My best friend Emily and I have been friends for 30 years. That’s a long time to be in a relationship with someone—marriages are lucky to last that long. Emily and I have gone through a lot together—many ups and downs. But despite our imperfections and arguments, we’ve managed to always support each other. And after becoming mothers, somehow our friendship began to mean even more.

My best friend and I met on the first day of kindergarten . She stood as a poised, well-behaved introvert with perfect blonde hair. I, on the other hand, bounced around the room—loud and boisterous—with my messy brown bob. “Opposites attract,” they say.

Through our turbulent teenage years, we were always honest with each other. Emily stood by me after a couple of run-ins with the cops and encouraged me to settle down—maybe just a tad. In the meantime, I coached her into breaking up with all of the bad boys who didn’t deserve her. Because we were so different, we allowed ourselves to see what life was like from another point of view.

Because of her, I learned that true friends accept one another for their differences while also nudging the other if they need a little direction.

When Emily was just 16, her mother was diagnosed with advanced breast cancer. Her mother managed to battle the disease for a handful of years before it became too much.

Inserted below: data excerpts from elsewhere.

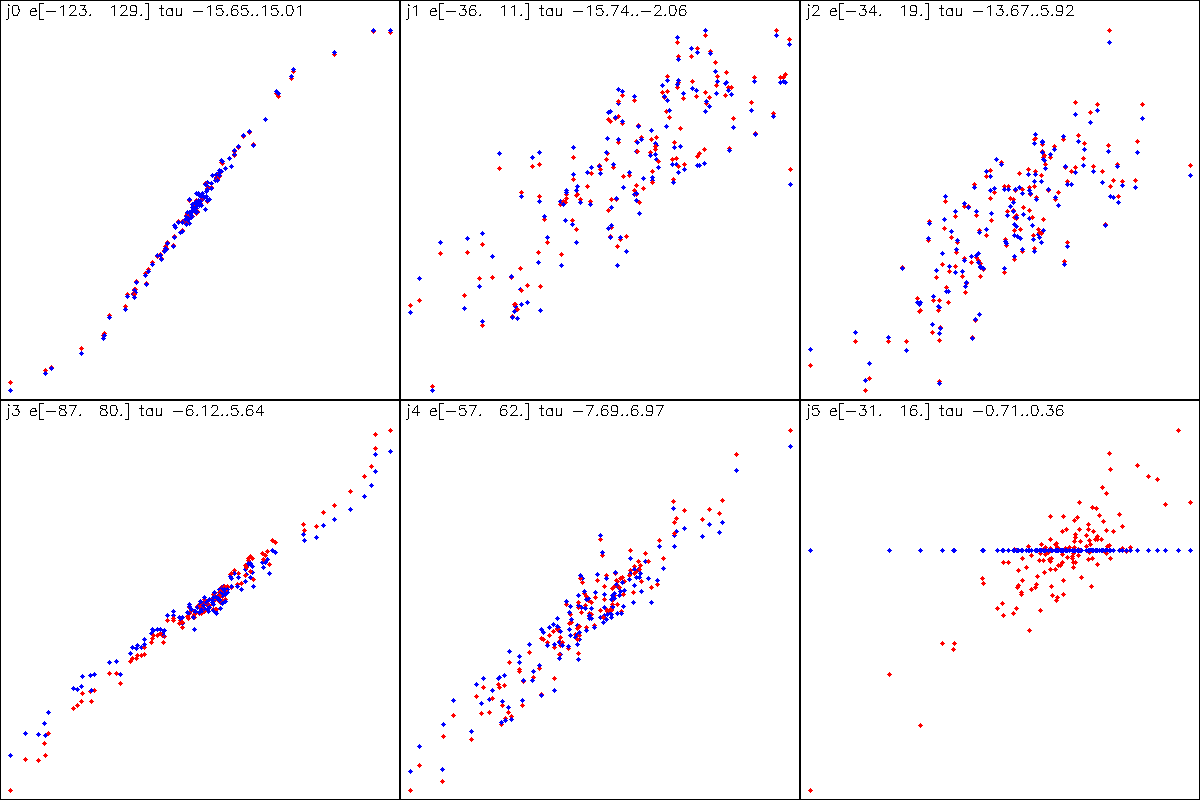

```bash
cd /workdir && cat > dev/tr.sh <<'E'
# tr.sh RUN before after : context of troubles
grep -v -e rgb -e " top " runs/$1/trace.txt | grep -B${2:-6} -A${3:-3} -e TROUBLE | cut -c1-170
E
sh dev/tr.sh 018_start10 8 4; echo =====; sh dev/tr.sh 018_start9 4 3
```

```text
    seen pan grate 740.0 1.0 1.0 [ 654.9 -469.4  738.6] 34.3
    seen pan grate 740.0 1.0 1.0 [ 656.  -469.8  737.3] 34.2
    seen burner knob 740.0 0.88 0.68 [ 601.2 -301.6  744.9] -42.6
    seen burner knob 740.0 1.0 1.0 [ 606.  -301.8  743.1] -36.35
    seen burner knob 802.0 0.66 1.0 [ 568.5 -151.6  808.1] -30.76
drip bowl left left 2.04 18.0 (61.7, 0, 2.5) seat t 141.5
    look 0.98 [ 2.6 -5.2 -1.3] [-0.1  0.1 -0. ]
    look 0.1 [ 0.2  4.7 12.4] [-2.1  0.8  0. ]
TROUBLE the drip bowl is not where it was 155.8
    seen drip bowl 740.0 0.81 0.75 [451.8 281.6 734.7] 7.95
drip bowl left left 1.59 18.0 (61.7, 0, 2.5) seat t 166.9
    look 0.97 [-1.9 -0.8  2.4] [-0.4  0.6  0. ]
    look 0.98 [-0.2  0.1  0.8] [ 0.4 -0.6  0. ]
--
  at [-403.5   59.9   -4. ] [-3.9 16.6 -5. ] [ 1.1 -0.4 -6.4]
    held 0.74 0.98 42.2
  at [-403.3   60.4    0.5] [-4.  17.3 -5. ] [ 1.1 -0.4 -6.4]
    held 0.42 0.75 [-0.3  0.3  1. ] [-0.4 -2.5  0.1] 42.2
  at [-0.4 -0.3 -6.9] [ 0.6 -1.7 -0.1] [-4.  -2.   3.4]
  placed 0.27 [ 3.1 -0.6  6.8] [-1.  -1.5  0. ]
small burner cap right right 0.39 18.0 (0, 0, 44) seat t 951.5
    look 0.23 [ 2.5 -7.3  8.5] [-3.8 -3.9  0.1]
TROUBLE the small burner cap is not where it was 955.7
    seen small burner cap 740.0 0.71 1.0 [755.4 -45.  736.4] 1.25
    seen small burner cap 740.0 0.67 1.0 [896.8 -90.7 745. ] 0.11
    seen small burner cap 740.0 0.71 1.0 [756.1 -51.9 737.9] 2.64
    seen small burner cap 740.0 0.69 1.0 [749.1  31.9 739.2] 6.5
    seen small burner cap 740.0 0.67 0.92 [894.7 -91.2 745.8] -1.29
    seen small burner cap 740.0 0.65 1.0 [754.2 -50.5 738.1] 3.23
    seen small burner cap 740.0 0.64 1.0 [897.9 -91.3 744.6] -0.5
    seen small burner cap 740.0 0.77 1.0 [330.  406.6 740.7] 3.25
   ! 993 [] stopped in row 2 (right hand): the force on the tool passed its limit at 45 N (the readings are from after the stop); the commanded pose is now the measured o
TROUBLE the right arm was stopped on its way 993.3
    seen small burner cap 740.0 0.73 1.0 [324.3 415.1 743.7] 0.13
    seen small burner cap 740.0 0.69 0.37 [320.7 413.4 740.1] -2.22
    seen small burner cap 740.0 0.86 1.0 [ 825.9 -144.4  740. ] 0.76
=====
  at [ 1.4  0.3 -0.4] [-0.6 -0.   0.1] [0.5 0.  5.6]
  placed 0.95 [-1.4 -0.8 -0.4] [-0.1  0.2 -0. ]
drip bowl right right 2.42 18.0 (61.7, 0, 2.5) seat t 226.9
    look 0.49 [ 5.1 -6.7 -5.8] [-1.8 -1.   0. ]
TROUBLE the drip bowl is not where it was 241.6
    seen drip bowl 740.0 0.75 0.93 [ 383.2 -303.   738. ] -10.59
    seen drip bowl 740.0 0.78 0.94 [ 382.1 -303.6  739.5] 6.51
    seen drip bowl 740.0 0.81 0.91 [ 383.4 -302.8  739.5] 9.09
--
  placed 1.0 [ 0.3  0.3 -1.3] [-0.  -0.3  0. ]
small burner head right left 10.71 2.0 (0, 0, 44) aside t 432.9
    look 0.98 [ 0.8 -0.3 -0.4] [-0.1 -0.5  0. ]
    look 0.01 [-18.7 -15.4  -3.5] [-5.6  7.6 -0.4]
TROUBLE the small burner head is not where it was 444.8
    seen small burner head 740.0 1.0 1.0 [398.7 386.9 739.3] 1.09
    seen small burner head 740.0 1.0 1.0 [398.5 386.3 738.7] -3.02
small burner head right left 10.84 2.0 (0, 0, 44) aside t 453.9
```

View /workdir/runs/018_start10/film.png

During our sophomore year of college, at the age of 20, Emily lost her mother.

I will never forget the day of the funeral. I stood outside of the funeral home and the hearse drove around the circle driveway. Emily put her hand up to the window in the back seat, looked me in the eyes, and started crying. I wanted to leap into that hearse and cradle her tightly—never letting go. As true friends do, I did my best to be there for her the months following. But a few years later, the unthinkable happened—she lost her father, too.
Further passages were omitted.